LA CONCLUSIÓN DE HABACUC[1]

“Aunque la higuera no florezca, ni en las vides haya frutos, aunque falte el producto del olivo, y los labrados no den mantenimiento, y las ovejas sean quitadas de la majada, y no haya vacas en los corrales; con todo, yo me alegraré en Jehová y me gozaré en el Dios de mi salvación. Jehová el Señor es mi fortaleza” (Hab. 3:17-19).
Cuando clamamos a Dios y Él responde haciendo todo lo contrario a lo que le hemos pedido, la revelación de la gloria de Dios en su Palabra es lo que despeja nuestras dudas. Esta revelación fue la respuesta a la perplejidad del profeta frente al mal que se avecinaba. Su primera reacción fue temor ante la grandeza de la potencia de Dios, pero finalmente le condujo a la paz. Cuando captamos el soberano control de Dios sobre todas las cosas tenemos paz. En medio de las tormentas la experiencia personal de la grandeza de Dios nos tranquiliza. Nos conduce al descanso. El profeta dice: “Debo esperar quieto el día de la adversidad, cuando el pueblo que nos ha de invadir suba con sus tropas” (3:16). Será un día terrible de destrucción y muerte, pero Dios usará esta invasión como un paso en la restauración de Israel. Después del quebranto viene la salvación.
El futuro inmediato era devastador. Para los sobrevivientes de la guerra se preveía muerte de hambre. La economía de Israel era agraria. Dependían del vino, el aceite, el trigo y del ganado. Cuando el ejército invasor terminaba la matanza, arrancaba las viñas, quemaba los campos, cortaba los olivos, y mataba el ganado. Los que salían de sus escondites encontraban que no quedaba nada. Mejor les habría sido la rápida muerte de espada que la lenta muerte de hambre. En este contexto el profeta dice: “Aunque la higuera no florezca, y en las vides hay fruto, aunque falte el producto del olivo y los campos no produzcan alimento, aunque se acaben las ovejas del redil y no hay vacas en los establos, con todo, yo me alegraré en Jehová” (v. 17, 18). Iban a venir sobre Israel los castigos prometidos por su rebeldía (Deut. 28). Lo que sostiene al profeta es saber que después del juicio viene la salvación. Por lo tanto, puede afrontar la devastación que viene con alegría y regocijo.

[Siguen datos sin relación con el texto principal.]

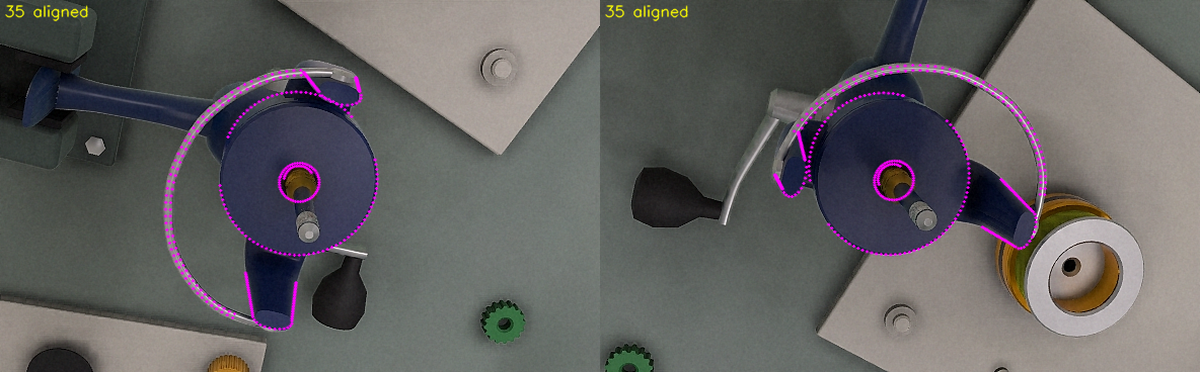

Podría haberse hundido, pero se fortalece en el hombre interior y da expresión a su fe. La visión del Dios soberano le sostiene: “Tú eres el Dios de mi salvación” (Salmo 25:5). “Jehová es mi luz y mi salvación, ¿De quién temeré? Jehová es la fortaleza de mi vida, ¿de quién he de atemorizarme? Aunque contra mí se levante guerra, yo estaré confiado” (Salmo 27:1, 3). “Dios es nuestro amparo y fortaleza, nuestro pronto auxilio en las tribulaciones. Por tanto, no temeremos aunque la tierra sea removida, y los montes de derrumben en el corazón del mar” (Salmo 46:1, 2). “He aquí Dios es mi salvación; me aseguraré y no temeré, porque mi fortaleza y cántico es Jehová, y él fue mi salvación” (Is. 12:2). Las palabras de Miqueas son menos eufóricas, pero expresan una fe real: “¡Ay de mí!… Pero miraré a Jehová, esperaré en el Dios de mi salvación. ¡Mi Dios me escuchará! ¡Oh enemigo mío! Aunque caiga, me levantaré, aunque esté sentado en las tinieblas, Jehová será mi luz. Concederá a Jacob la fidelidad, y a Abraham tu misericordia, tal como juraste a nuestros padres desde los días de la antigüedad” (Mi. 7:1, 7, 8, 20. Lee todo el capítulo 7 de Miqueas. No tiene desperdicio). El futuro inmediato puede ser oscuro, pero a largo plazo es hermoso.